Saturday, July 25, 2009

whatcha writin'?

What will you write? Another guidebook? Update the current one? Fiction? Freelancing? So many questions are coming from my friends about what I will be writing now that I have my new job. But first, before I begin a project, I must become a student.

When I was younger, I was a musician. I still am, though I rarely play the French horn these days. To be a musician takes practice. Hours of repetitive practice. Scales, challenging pieces. Exercises to expand your range. Keeping the embouchure in shape. Writing is a lot like music. It must be practiced regularly for one to develop and progress. When I took up the mandolin a few years ago, I started all over with scales, toughening the fingers, learning to hear what note would come next when playing by ear.

I've been a non-fiction writer for most of my writing days, dabbling in poetry now and then, but not really imagining that I could write fiction. Now I want to expand into fiction and I know it will take practice. In a lucky opportunity, the one evening I could attend the free public readings when UAA's summer MFA low-residency program was in progress just over a week ago, I found my answer for how to begin. The featured readers for the evening were poet Linda McCarriston and fiction writer & essayist Josip Novakovich. After McCarriston's often moving, sometimes political poetry, Novakovich began his readings.

His ability to inject humor into a piece about a man working in a forced-labor camp in the former Yugoslavia was captivating. His voice lent authenticity to the story, making it feel like the sequence of events really could have happened in the way he described. After the reading, I approached the table where books by all the presenters were offered for sale. I took the plunge and picked up Novakovich's Fiction Writer's Workshop. In it, I've found exercises for helping me tap into my creative side without the worry that I won't finish a piece, that I won't be able to figure out how to end it.

I've just begun working through the book with his lists of exercises, some which challenge me to write about topics that are not always comfortable. Subjects where I don't have all the information, but permission to just make it up as I go along. Freeing my mind to run with ideas that I never would have approached before.

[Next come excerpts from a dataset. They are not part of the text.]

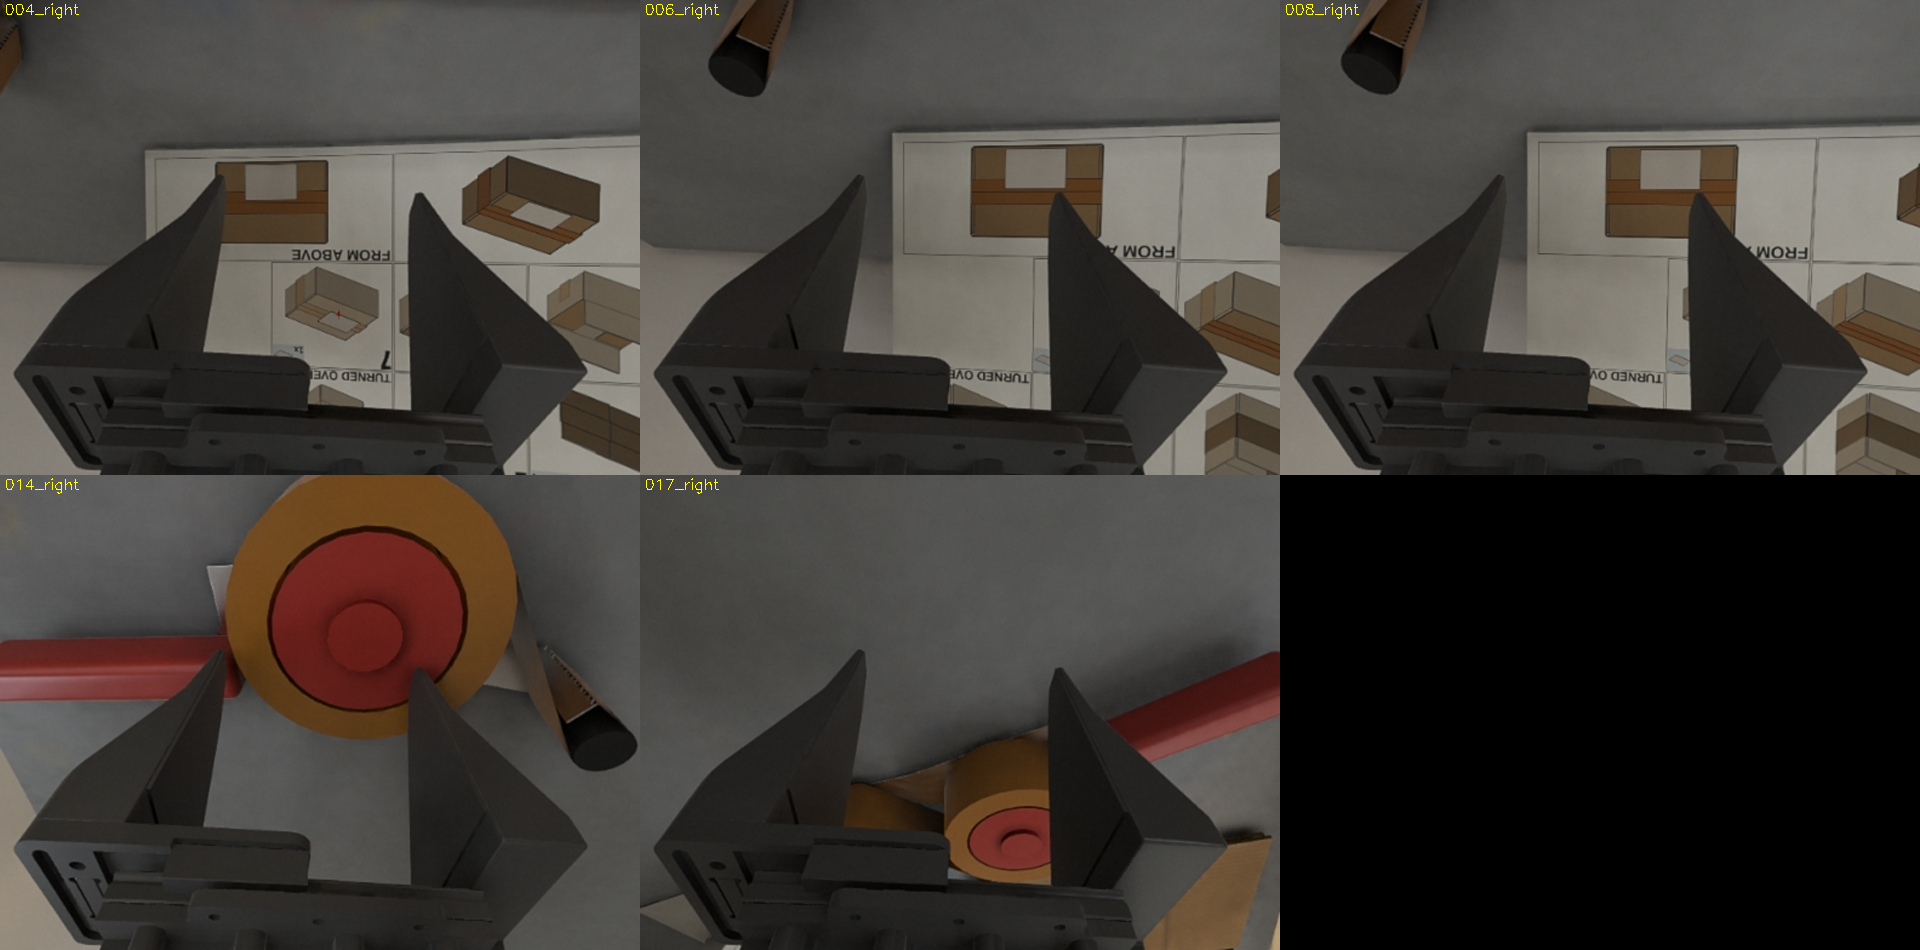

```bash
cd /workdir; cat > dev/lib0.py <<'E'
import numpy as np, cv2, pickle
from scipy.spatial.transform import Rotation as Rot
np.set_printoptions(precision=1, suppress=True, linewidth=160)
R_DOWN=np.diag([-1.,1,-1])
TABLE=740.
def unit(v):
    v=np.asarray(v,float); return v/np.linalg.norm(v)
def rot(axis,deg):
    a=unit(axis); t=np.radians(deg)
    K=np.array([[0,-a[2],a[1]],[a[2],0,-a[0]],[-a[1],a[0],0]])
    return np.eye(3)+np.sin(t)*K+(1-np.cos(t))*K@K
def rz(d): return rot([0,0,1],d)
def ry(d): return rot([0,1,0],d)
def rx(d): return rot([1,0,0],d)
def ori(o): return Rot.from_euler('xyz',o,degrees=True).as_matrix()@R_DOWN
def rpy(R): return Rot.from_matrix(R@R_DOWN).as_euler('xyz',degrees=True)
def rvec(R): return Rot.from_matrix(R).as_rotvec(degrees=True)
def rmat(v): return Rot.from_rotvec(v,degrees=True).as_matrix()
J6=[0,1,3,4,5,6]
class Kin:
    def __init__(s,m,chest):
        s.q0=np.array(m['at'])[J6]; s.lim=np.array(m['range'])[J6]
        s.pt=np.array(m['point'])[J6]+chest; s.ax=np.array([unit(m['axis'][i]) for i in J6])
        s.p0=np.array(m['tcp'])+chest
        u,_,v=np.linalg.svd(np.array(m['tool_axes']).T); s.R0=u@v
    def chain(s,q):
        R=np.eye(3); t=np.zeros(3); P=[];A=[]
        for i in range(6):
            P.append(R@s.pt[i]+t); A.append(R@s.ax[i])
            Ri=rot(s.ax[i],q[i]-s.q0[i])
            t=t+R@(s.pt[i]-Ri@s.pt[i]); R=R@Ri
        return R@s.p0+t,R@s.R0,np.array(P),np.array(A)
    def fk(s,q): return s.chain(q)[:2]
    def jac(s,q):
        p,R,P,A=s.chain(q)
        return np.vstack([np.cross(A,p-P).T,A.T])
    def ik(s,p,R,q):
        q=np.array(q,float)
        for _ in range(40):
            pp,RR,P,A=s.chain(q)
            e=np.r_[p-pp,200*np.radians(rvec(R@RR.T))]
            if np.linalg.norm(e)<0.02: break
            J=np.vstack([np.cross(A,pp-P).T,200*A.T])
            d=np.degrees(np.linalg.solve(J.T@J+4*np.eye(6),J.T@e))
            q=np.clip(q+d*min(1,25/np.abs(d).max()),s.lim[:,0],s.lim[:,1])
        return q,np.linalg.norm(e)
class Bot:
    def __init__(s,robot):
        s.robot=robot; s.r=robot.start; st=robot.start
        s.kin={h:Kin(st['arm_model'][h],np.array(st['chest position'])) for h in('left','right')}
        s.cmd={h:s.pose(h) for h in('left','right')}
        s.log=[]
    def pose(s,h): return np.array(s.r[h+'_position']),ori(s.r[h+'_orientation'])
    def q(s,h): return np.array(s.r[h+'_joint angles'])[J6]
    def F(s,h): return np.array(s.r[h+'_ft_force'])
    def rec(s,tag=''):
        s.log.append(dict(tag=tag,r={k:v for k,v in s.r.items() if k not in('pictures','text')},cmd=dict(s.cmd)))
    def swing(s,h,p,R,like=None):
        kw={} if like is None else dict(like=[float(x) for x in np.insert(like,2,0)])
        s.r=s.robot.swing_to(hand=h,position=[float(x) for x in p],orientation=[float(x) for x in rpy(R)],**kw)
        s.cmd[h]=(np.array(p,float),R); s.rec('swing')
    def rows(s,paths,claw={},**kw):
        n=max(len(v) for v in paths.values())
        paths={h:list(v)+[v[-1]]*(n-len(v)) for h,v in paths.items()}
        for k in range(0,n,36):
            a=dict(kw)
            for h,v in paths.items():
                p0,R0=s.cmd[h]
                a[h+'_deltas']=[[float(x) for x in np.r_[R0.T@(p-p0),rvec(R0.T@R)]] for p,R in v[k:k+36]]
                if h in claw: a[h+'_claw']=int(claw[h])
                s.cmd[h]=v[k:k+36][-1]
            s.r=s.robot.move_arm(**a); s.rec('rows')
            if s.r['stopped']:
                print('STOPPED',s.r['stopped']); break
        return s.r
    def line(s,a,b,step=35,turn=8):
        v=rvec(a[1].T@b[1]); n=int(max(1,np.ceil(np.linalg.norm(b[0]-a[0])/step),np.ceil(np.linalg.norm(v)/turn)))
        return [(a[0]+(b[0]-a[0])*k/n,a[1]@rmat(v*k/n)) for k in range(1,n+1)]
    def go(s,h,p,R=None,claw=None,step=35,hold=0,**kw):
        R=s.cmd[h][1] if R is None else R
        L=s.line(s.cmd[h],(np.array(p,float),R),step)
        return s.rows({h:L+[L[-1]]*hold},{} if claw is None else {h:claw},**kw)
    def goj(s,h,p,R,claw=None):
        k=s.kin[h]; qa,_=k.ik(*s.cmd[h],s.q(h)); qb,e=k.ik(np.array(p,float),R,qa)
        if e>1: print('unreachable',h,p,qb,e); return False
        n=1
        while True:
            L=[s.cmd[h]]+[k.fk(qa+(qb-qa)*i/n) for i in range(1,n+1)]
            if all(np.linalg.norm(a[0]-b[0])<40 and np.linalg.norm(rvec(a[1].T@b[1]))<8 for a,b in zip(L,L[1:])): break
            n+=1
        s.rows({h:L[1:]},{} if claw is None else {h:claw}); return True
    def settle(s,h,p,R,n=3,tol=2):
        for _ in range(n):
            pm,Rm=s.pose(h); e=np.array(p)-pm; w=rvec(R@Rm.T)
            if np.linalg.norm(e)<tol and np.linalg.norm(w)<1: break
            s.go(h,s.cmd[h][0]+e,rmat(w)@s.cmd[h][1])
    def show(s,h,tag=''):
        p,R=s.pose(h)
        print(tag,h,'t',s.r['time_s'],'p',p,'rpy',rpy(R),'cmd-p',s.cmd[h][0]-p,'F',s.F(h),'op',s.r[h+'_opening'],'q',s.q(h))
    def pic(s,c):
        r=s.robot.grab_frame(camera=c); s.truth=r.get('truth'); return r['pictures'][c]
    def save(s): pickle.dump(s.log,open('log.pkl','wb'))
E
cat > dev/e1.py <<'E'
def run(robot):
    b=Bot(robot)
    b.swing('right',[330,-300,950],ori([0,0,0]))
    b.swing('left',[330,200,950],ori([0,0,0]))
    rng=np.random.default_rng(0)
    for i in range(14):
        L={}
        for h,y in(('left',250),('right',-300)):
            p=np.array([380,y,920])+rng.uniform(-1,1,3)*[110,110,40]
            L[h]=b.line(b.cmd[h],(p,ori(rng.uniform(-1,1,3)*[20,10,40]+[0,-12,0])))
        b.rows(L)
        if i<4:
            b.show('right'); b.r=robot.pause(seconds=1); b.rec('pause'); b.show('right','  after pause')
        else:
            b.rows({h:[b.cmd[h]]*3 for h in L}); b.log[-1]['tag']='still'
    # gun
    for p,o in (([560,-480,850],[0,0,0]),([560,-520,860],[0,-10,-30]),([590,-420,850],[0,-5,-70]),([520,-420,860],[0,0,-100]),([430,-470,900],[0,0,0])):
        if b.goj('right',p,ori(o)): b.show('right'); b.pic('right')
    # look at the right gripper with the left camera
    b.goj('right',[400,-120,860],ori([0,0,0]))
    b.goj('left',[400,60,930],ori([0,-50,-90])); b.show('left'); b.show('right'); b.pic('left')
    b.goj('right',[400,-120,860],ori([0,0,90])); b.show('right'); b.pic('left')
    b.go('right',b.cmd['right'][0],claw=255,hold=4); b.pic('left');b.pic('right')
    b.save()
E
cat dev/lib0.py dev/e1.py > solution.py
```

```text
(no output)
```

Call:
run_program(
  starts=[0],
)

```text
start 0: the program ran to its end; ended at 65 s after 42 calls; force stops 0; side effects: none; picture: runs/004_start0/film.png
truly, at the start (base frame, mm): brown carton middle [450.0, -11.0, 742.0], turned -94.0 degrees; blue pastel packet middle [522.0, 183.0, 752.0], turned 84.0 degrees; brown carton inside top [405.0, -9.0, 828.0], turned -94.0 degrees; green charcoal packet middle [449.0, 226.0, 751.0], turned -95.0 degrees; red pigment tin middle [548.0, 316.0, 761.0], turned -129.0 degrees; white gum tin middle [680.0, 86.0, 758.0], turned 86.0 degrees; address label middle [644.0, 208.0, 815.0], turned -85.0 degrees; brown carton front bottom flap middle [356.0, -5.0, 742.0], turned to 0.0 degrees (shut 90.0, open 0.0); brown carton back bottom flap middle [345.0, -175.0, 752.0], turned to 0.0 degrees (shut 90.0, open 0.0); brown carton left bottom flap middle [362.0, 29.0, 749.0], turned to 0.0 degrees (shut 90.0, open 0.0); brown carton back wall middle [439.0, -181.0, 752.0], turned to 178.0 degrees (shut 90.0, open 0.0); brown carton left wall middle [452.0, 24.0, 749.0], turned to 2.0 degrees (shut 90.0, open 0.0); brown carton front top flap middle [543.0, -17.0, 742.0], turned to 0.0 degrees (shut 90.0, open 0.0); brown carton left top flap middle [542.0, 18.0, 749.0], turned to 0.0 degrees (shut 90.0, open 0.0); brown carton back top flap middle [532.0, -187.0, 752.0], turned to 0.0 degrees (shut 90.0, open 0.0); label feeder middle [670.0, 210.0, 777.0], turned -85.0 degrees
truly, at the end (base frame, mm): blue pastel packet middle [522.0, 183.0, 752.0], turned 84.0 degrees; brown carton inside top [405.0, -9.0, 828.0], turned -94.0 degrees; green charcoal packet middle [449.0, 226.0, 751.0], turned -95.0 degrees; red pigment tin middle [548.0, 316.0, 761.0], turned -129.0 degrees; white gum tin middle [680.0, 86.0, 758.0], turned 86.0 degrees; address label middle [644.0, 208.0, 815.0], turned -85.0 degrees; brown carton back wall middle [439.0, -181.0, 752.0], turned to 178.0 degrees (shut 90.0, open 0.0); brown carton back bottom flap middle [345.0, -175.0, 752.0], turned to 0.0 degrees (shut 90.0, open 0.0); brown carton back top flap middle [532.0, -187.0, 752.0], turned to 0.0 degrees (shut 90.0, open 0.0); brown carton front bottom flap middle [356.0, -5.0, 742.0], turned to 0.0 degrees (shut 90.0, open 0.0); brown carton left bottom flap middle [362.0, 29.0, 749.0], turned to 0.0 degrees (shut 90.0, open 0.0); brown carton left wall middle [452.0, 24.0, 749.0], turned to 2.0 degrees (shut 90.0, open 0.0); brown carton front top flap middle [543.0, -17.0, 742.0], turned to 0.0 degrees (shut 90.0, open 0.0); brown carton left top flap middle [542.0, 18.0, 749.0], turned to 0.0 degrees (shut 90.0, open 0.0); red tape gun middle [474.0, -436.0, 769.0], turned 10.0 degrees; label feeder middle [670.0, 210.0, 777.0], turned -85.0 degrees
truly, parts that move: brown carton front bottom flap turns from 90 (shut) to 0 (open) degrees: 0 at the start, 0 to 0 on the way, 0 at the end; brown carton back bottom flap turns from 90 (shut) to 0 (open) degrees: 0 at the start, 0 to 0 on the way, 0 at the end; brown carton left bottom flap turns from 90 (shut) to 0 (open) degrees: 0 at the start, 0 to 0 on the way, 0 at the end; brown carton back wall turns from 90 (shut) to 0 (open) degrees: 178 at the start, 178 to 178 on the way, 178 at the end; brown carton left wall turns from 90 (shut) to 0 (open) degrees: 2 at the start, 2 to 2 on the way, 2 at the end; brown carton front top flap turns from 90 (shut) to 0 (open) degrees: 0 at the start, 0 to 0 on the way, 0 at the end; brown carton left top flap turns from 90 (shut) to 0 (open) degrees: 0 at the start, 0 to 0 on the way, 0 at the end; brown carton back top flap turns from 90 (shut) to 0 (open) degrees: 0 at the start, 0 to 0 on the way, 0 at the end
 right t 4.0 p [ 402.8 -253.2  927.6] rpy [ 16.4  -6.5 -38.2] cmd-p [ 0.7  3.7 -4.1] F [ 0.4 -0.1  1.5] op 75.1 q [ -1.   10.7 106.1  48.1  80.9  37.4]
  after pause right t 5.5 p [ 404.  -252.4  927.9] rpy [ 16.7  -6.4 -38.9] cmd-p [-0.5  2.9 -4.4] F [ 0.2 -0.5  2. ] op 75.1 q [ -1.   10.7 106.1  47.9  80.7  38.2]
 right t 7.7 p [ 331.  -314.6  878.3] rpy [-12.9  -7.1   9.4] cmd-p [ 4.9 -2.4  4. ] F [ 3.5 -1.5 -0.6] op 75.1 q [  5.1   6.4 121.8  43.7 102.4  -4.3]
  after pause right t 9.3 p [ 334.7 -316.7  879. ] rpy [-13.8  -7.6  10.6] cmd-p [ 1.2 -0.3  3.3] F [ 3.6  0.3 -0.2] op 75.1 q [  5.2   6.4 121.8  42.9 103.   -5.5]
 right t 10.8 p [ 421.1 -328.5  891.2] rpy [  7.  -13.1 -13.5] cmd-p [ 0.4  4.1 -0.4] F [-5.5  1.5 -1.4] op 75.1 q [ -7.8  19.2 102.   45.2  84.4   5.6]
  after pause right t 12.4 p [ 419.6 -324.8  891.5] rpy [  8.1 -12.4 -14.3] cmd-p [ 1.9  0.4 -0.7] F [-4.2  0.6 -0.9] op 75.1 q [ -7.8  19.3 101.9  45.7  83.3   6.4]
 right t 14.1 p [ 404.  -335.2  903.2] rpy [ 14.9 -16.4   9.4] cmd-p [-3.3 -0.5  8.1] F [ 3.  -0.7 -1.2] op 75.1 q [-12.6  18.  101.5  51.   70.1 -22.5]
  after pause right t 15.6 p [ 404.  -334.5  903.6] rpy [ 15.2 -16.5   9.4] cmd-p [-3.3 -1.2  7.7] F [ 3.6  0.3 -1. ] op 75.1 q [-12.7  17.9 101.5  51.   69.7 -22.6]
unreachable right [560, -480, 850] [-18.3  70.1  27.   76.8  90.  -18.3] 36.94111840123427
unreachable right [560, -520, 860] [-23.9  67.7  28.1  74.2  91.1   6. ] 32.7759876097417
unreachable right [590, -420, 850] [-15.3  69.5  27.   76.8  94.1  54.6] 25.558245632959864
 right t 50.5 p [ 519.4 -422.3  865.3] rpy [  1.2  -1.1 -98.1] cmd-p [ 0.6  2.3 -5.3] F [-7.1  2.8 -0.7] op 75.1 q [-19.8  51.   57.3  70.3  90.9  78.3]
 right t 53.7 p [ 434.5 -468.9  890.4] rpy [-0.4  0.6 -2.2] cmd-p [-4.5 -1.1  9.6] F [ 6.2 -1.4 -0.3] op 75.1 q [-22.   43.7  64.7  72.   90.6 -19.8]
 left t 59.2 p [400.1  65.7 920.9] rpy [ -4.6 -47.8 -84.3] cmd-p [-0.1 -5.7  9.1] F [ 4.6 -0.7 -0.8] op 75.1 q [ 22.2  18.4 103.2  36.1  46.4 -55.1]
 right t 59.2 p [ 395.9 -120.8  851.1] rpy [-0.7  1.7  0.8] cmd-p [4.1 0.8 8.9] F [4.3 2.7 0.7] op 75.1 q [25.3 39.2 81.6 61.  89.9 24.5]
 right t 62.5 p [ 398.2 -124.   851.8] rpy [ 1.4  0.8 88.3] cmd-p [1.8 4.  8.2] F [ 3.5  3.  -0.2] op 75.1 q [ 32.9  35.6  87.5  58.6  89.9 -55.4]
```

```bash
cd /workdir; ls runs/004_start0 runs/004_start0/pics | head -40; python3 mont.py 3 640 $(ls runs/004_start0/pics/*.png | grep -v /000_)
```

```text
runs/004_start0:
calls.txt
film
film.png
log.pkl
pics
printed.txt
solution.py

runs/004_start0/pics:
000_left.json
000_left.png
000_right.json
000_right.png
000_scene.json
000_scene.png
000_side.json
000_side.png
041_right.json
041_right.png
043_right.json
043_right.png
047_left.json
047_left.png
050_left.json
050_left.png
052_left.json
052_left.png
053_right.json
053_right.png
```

I hope to work through a few exercises every day, just like one would practice an instrument every day. The thing I've noticed since starting on this new endeavor is that I've already begun looking at my world a little differently. Looking for clues and cues that can be taken and fabricated into a story. I guess I've always done that to some extent, but I'm watching and listening a little more intently now, becoming a student for all my waking hours.

It also may be time for me to start picking up the mandolin each day, maybe begin with a half hour at a time to toughen the fingers. Practice is practice.